Josh
Josh

Reputation: 8477

How to create a Unit Test for an object that depends on DbEntityEntry

I have the following helper method, which takes the validation messages out of the DbEntityValidationException. We need this because the details of validation aren't added to the Exception by default.

public static string LogMessageDbEntityValidationException(DbEntityValidationException ex)
{
   StringBuilder error = new StringBuilder();

   error.AppendLine("Validation Error details for DbEntityValidationException throw: ");

   foreach (var validationErrors in ex.EntityValidationErrors)
   {
      foreach (var validationError in validationErrors.ValidationErrors)
      {
         error.AppendLine(string.Format("Property: {0} , Error: {1}", 
                          validationError.PropertyName, validationError.ErrorMessage));
      }
   }

   return error.ToString();
}

I've run into an issue trying to create Unit Test, specifically I can't create a DbEntityValidationResult because it required an instance of DbEntityEntry, which doesn't have a public constructor.

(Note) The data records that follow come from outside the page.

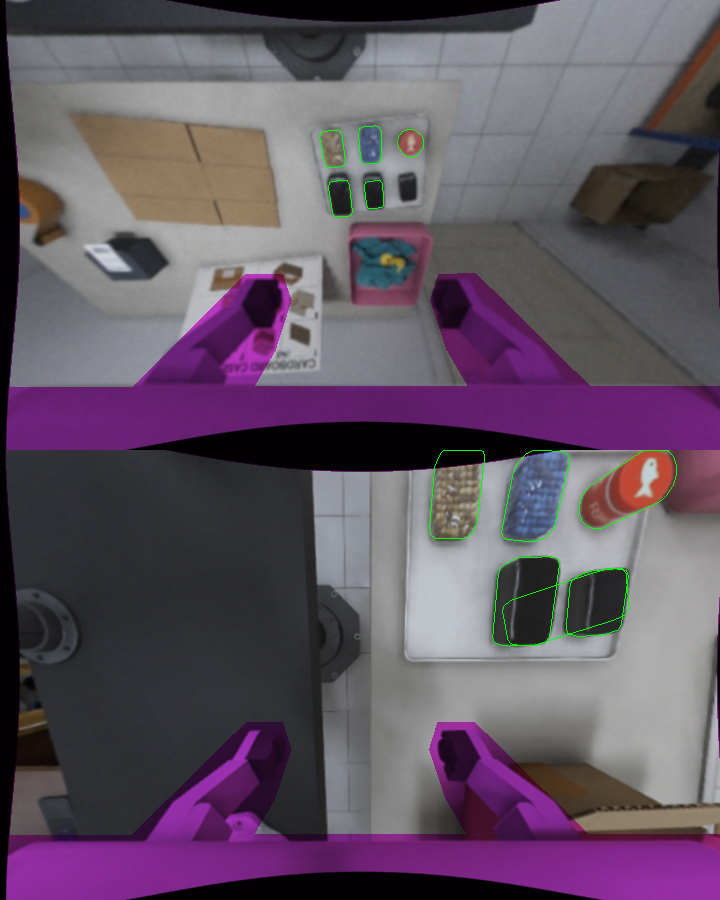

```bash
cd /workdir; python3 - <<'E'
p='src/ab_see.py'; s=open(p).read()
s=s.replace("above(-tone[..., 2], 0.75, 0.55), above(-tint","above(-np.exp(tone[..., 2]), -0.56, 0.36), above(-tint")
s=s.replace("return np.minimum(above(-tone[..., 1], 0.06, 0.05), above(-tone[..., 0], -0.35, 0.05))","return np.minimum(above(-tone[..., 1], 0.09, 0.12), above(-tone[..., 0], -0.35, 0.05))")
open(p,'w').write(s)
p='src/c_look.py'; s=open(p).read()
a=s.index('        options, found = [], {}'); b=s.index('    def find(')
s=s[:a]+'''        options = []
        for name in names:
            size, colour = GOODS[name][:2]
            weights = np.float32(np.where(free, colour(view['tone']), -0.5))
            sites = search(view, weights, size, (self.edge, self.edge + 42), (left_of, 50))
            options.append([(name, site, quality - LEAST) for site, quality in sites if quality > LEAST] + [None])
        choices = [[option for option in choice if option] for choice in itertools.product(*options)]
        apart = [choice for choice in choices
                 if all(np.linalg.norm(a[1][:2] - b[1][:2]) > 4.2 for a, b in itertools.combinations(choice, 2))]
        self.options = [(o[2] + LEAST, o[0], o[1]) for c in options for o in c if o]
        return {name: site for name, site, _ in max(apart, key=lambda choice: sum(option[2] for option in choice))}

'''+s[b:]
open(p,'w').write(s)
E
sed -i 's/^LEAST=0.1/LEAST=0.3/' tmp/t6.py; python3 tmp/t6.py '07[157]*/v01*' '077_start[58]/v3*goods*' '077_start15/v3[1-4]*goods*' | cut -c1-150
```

Here is broken Unit Test, it fails on creating the DbEntityEntry:

public void LogMessageDbEntityValidationExceptionTest()
{
  string errorMessage = "Unit Test Error Message";
  string expected = "Not valid data.";
  List<DbEntityValidationResult> entityValidationResults = new List<DbEntityValidationResult>();
  List<DbValidationError> errorList = new List<DbValidationError>();
  DbEntityValidationException ex;

  errorList.Add(new DbValidationError("TestProperty", expected));

  entityValidationResults.Add(new DbEntityValidationResult(new System.Data.Entity.Infrastructure.DbEntityEntry(), errorList));

  ex = new DbEntityValidationException(errorMessage, entityValidationResults);
  string actual = Common.LogMessageDbEntityValidationException(ex);

  Assert.IsTrue(actual.Contains(expected));
}

Note, DbEntityEntry doesn't implement an interface, so I can't use a mock/fake.

Upvotes: 14

Views: 1989

Answers (2)

G_hi3
G_hi3

Reputation: 598

A possible solution might be to wrap the exception into something you have control over:

public interface IValidationErrorContainer
{
    IEnumerable<DbValidationError> ValidationErrors { get; }
}

public class ValidationErrorContainer : IValidationErrorContainer
{
    private readonly DbEntityValidationException _exception;

    public ValidationErrorContainer(DbEntityValidationException exception)
    {
        _exception = exception;
    }

    public IEnumerable<DbValidationError> ValidationErrors
        => _exception.EntityValidationErrors.SelectMany(validationError => validationError.ValidationErrors);
}

By using the interface, you can create a test double and pass it to your logging method:

public string ComposeValidationErrors(IValidationErrorContainer container)
{
    var error = new StringBuilder(
        "Validation Error details for DbEntityValidationException throw:");

    foreach (var validationErrors in container.ValidationErrors)
    {
        error.AppendFormat(
            "\nProperty: {0}, Error: {1}",
            validationError.PropertyName,
            validationError.ErrorMessage);
    }

    return error.ToString();
}

Now you can use it in a test like this:

public void ComposeValidationErrors_ReturnsTextContainingExpectedSubstring()
{
    var expected = "Not valid data.";
    var container = new FakeValidationErrorContainer
    {
        ValidationErrors = new[] { new DbValidationError("TestProperty", expected) }
    };
    var actual = Common.ComposeValidationErrors(container);
    Assert.That(actual, Contains.Substring(expected));
}

private class FakeValidationErrorContainer : IValidationErrorContainer
{
    public IEnumerable<DbValidationError> ValidationErrors { get; set; }
}

Of course this solution only tests whether the validation errors are composed into the string you're expecting. To test the behaviour of ValidationErrorContainer, I'd using an integration test that creates an in-memory database and triggers an expected exception.

Note: I took some liberties with naming and structuring of the code:

  • I renamed the method ComposeValidationErrors, because it doesn't actually log a message
  • StringBuilder uses AppendFormat instead of string.Format for readability
  • Unit test has a more descriptive name for what the method should actually test
  • Unit test uses Assert.That with the Contains.Substring constraint for readability

Upvotes: 0

Alfredo Alvarez
Alfredo Alvarez

Reputation: 334

Some mock frameworks like Moq do method redirection allowing you to mock classes without interfaces. Doing its similar to http://www.codenutz.com/unit-testing-mocking-base-class-methods-with-moq/

With that said that is not a good programming practice since you will make your testing code dependent on that framework forever and you lose some of the design benefits of unit testing.

What you can do is write a proxy class to wrap your untestable object and add an interface on it then you use the proxy class every single time you would use the normal class.